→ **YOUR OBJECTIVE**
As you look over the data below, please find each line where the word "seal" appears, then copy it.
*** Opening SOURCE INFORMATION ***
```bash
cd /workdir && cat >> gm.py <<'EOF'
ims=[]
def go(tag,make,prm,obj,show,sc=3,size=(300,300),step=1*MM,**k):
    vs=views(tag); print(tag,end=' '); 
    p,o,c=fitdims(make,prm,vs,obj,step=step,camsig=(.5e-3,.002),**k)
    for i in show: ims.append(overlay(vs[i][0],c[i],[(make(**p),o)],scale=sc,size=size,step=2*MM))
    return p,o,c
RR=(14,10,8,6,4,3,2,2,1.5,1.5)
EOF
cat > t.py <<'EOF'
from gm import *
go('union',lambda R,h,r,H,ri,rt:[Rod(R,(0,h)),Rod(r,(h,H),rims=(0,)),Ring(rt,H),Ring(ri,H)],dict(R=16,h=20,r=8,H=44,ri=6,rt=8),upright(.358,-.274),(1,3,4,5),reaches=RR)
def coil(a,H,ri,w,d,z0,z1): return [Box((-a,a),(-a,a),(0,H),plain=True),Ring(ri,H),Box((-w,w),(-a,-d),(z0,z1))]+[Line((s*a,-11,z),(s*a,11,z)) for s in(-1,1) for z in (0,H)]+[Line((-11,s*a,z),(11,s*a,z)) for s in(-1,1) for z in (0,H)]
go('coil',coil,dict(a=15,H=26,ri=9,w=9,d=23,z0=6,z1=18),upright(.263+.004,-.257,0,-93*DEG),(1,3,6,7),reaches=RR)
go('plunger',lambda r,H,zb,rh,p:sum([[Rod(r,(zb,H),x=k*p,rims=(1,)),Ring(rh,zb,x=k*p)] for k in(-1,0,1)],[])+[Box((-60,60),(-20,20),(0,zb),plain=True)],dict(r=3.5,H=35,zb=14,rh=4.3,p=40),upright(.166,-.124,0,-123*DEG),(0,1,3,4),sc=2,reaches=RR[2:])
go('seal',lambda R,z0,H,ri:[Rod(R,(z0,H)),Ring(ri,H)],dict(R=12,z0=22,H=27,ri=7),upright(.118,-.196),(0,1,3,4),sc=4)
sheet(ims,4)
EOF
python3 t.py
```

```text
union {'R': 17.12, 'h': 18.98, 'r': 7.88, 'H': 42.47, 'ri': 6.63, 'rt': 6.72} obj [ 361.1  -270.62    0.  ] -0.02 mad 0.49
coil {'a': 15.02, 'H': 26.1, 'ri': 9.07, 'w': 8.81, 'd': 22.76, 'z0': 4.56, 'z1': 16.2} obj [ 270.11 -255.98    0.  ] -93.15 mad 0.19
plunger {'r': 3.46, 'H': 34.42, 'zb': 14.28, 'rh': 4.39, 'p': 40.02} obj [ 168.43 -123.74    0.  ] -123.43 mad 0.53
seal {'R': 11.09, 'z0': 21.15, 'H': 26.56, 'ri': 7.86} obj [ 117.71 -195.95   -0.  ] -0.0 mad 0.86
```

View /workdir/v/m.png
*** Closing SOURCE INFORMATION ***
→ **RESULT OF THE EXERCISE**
go('seal',lambda R,z0,H,ri:[Rod(R,(z0,H)),Ring(ri,H)],dict(R=12,z0=22,H=27,ri=7),upright(.118,-.196),(0,1,3,4),sc=4)
seal {'R': 11.09, 'z0': 21.15, 'H': 26.56, 'ri': 7.86} obj [ 117.71 -195.95   -0.  ] -0.0 mad 0.86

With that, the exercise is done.